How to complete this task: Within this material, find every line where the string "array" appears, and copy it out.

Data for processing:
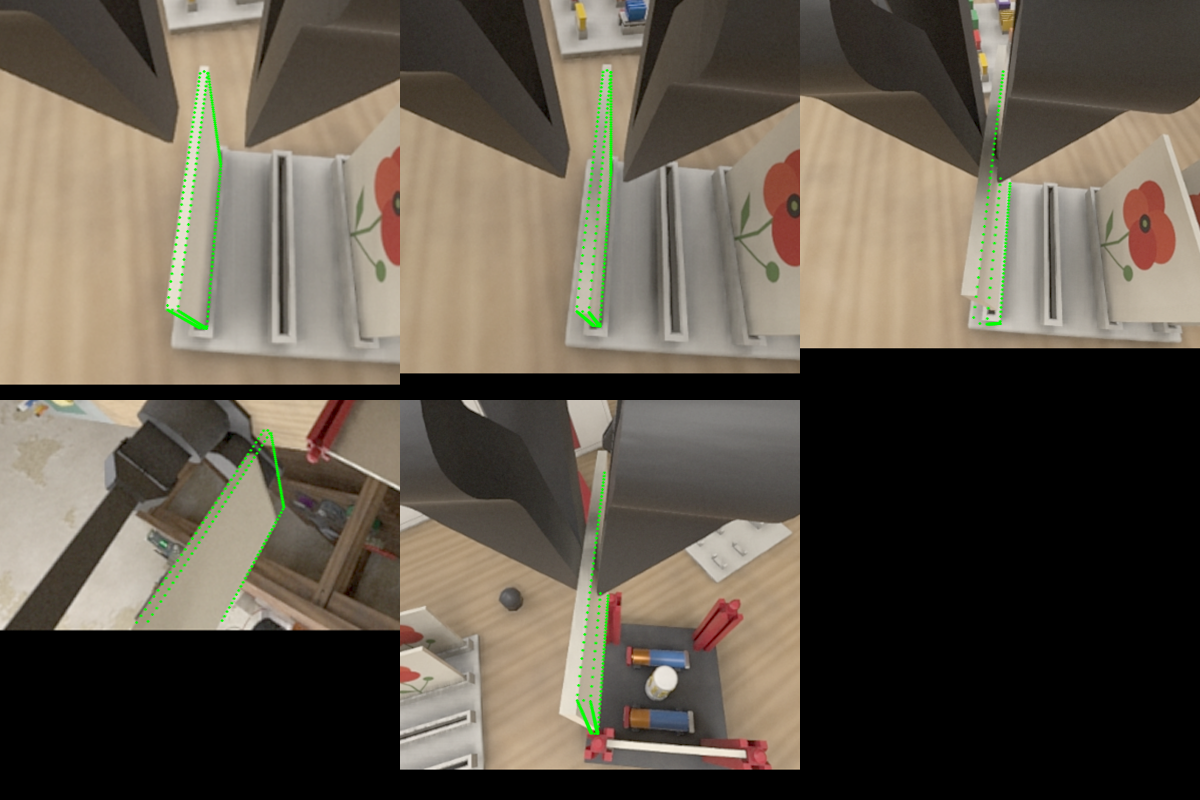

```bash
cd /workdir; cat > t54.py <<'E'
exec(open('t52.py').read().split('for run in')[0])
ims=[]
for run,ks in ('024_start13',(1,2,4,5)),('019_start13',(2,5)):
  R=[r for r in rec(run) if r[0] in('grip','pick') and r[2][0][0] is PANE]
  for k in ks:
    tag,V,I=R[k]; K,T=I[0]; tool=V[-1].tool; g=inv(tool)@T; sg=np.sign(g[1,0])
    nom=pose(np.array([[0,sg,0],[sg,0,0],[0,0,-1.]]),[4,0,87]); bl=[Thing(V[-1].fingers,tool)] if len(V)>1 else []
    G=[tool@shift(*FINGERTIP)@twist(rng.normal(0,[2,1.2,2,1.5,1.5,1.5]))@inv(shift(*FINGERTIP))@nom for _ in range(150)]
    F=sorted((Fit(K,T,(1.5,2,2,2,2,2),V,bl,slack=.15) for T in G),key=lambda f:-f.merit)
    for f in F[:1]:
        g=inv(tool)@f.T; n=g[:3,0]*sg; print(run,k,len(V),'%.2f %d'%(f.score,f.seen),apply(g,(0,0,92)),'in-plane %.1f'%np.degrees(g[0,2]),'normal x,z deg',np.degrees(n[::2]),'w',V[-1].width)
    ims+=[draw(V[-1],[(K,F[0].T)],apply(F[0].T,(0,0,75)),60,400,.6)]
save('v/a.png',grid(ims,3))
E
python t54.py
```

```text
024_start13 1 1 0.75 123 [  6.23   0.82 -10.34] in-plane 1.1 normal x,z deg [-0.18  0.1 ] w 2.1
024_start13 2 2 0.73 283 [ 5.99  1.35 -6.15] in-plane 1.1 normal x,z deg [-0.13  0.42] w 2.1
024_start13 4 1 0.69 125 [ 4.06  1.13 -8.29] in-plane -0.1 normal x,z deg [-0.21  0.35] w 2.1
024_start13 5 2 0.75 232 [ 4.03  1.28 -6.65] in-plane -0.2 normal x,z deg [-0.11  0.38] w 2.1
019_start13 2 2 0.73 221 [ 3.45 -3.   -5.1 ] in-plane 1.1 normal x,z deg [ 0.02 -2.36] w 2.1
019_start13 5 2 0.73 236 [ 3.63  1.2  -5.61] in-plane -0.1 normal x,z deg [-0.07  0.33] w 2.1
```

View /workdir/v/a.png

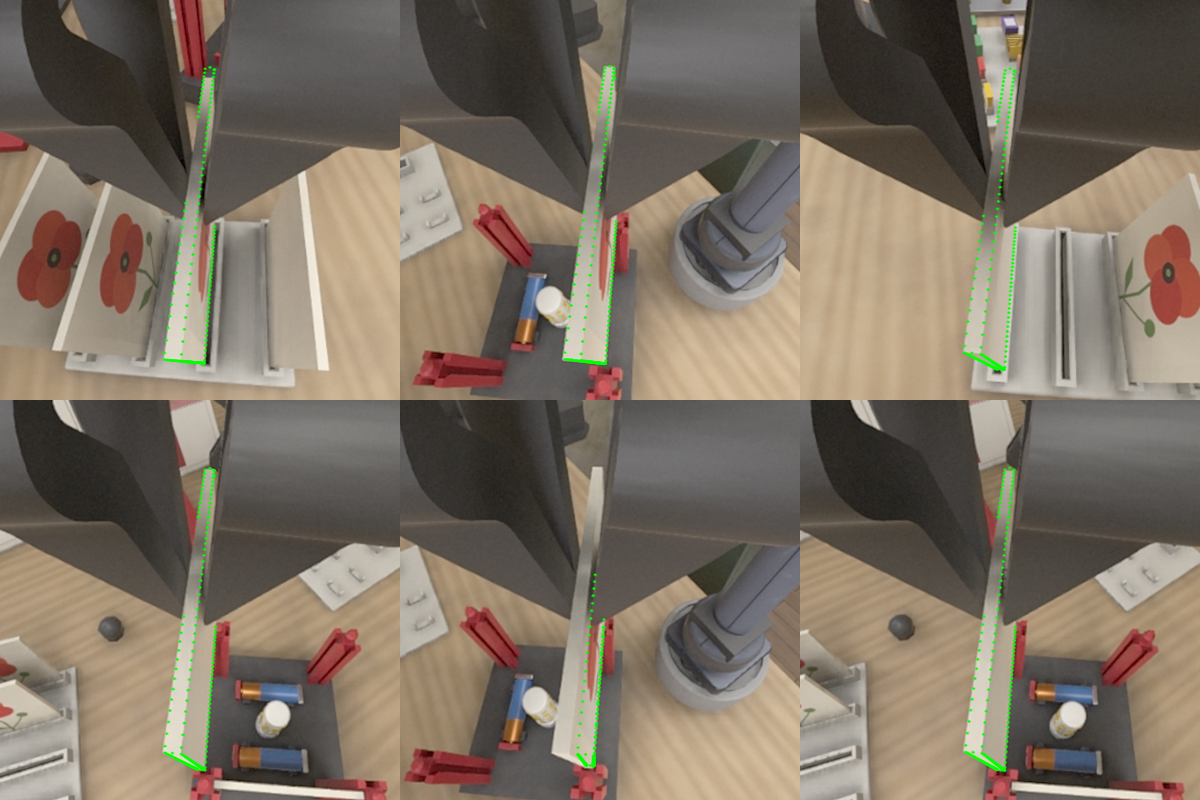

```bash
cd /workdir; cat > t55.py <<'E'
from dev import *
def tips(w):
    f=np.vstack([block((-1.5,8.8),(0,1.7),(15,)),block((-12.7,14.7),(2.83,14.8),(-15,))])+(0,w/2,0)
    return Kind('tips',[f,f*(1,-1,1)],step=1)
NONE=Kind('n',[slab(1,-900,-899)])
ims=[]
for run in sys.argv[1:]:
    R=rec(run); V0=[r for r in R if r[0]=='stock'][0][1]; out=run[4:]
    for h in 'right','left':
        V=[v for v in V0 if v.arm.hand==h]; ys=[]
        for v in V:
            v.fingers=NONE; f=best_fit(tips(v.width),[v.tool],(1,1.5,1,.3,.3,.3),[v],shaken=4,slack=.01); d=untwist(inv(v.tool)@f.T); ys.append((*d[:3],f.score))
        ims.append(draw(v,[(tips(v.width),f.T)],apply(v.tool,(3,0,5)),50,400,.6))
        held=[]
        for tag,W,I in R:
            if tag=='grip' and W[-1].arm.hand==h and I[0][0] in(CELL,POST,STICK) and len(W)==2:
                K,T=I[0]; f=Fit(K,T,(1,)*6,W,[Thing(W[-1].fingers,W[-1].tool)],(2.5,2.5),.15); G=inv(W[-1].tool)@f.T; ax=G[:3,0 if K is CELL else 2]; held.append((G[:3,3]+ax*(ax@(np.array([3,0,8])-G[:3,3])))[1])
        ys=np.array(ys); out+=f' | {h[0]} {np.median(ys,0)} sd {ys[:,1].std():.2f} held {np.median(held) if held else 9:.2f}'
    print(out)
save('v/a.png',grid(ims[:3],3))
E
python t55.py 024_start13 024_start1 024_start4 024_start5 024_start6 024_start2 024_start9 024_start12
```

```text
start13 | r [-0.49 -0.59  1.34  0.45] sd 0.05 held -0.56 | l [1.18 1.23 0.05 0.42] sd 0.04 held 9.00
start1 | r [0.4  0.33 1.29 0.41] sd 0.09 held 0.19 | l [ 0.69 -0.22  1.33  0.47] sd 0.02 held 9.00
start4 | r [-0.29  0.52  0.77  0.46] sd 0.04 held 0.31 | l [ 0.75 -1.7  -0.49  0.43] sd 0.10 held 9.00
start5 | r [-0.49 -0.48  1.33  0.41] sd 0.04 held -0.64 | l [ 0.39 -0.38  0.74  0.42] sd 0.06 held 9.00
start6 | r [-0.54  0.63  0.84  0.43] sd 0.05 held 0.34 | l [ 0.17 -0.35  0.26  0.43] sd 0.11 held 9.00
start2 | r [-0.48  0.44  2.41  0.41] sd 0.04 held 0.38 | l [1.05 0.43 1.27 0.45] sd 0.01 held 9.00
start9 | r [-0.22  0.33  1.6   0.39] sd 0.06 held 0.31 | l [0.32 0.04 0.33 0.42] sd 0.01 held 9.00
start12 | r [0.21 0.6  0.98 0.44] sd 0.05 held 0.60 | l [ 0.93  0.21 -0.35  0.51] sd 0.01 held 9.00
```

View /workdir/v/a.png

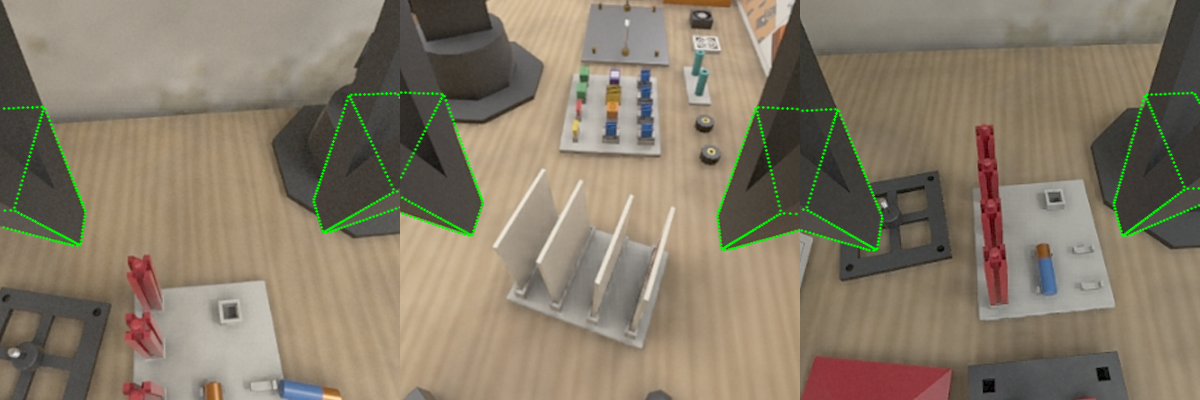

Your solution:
    nom=pose(np.array([[0,sg,0],[sg,0,0],[0,0,-1.]]),[4,0,87]); bl=[Thing(V[-1].fingers,tool)] if len(V)>1 else []
                K,T=I[0]; f=Fit(K,T,(1,)*6,W,[Thing(W[-1].fingers,W[-1].tool)],(2.5,2.5),.15); G=inv(W[-1].tool)@f.T; ax=G[:3,0 if K is CELL else 2]; held.append((G[:3,3]+ax*(ax@(np.array([3,0,8])-G[:3,3])))[1])
        ys=np.array(ys); out+=f' | {h[0]} {np.median(ys,0)} sd {ys[:,1].std():.2f} held {np.median(held) if held else 9:.2f}'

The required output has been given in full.